The couple met at the theater but instead of purchasing movie tickets and going in they went to the bus station and purchased one way tickets to Juarez Mexico. Throughout my life I have asked my Abuelita Elvira about this time in her life and she refused to discuss it. She was very private and quiet and she did not want to expose the inner workings of her mind to me. My Abuelita Marta Olga on the other hand, was a treasure of information and when I was in my early twenties I went to visit her by myself and sat with her for hours as she explained my parent’s story. She explained that although they’re running away was difficult for her to see, she wanted to support her only son. She genuinely believed that they could start a life together in Las Vegas and she saw that they loved each other. She understood love because she had become pregnant at a young age and was very deeply in love with a troubled man so she could relate to my parent’s desire to be together so she helped them.
In Juarez they stayed in my great grandmother’s home, in separate rooms of course because they were not married yet. The next morning they crossed the border into the U.S. My mother was not eighteen yet so my grandmother’s sister falsely claimed that she was her guardian and even signed off on this claim. The border patrol was very lenient in the late 60’s so they entered the U.S. with no problems and made it to Albuquerque. They figured out how to get the paperwork needed to be married in the U.S. and they quickly had a court wedding with only a few family members present and a small dinner party afterwards. The general tone was pleasant but the family knew that they were ignoring the elephant in the room that my mother was essentially a runaway and at some point that fact would need to be confronted.
According to my Abuelita Elvira my mother’s family was tormented by my mother’s action. She claimed they sent letter after letter to my mother. Letters that she intercepted and although she felt terrible about opening the letters, she could not resist to see what they were writing. She says the letters were full of vulgar language calling her terrible names and saying that she ruined their family and to never come back. My mother claimed that my Abuelita Elvira said she had disowned her and she would never want to see her again. I asked if she saved the letters and she said no so I had to go by her word only and to this day I wonder about the validity of these claims.

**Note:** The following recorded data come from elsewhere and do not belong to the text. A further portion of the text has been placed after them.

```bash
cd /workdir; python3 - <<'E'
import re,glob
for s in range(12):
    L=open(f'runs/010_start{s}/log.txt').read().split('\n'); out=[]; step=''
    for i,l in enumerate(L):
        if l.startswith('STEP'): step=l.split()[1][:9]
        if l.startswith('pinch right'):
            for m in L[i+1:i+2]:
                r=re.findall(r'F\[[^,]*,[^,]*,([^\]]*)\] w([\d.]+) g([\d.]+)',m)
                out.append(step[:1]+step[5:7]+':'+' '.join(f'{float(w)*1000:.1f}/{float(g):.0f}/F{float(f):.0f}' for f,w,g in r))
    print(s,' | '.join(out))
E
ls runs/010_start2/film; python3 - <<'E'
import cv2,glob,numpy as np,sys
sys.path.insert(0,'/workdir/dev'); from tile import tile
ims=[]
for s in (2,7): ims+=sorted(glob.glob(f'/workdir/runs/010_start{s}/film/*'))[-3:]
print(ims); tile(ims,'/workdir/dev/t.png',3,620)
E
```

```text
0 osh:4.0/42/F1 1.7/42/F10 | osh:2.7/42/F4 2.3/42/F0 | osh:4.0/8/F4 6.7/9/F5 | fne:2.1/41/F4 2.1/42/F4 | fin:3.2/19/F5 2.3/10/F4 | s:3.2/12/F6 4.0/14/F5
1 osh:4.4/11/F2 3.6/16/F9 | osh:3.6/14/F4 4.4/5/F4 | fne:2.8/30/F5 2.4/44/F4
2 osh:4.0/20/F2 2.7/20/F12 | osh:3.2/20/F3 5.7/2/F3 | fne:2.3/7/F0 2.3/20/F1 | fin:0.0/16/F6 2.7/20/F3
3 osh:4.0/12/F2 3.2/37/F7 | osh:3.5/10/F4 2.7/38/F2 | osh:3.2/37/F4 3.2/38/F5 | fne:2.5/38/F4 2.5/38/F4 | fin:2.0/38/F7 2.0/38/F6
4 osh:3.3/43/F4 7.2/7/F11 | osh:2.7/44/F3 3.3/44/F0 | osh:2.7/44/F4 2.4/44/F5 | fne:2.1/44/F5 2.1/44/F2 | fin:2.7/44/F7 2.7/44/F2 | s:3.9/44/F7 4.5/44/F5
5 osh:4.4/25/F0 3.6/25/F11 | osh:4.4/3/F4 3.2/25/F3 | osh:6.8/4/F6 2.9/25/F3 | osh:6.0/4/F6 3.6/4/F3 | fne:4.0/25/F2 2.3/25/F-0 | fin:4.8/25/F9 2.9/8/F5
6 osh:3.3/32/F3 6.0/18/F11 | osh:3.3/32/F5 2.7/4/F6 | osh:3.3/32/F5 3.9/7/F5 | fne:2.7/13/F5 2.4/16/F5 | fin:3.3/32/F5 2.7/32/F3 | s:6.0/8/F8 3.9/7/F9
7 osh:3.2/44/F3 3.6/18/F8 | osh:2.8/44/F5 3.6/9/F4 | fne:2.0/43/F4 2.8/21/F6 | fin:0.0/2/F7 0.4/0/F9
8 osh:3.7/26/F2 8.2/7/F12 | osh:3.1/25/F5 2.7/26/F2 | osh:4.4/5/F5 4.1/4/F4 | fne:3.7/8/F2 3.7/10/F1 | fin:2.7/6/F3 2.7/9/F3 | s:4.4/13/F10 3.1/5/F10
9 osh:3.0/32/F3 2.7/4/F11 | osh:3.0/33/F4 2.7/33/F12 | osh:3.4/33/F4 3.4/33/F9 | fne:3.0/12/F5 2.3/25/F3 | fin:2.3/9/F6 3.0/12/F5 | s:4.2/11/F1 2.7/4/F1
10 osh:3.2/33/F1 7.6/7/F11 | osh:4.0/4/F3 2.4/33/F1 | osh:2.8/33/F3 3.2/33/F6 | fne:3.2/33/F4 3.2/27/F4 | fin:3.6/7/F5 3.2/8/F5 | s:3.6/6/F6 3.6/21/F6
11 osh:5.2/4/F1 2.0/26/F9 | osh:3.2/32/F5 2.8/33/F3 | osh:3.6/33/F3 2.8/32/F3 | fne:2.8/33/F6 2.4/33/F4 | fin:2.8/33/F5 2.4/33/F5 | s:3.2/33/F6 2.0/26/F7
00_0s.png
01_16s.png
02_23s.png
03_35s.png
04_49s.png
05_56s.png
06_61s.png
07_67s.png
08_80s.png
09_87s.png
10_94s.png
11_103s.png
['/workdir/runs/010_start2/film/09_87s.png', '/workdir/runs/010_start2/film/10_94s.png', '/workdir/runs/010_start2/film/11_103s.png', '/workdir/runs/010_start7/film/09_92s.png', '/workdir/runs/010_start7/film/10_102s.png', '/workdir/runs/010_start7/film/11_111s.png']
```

My parents made it to Las Vegas and shared a tiny apartment downtown with my father’s uncle and his wife. It was not what my mother expected but she went along with everything and after a short time they got their own apartment and she became pregnant with my older sister. Soon after getting pregnant they purchased their first home. It was a small two bedroom home, one side of duplex, and they began to raise their first daughter. My Abuelita Elvira and grandfather came to visit after my older sister was born and the seed of reconciliation began to be planted. My parents seem to be doing well. They owned a home, had a nice vehicle, had become American Citizens, and they had their whole life ahead of them. A couple years later my other sister was born and five years after that I was born and they bought a new larger house in a suburb of Las Vegas called Spring Valley. This is the house I would grow up and live in for twenty one years.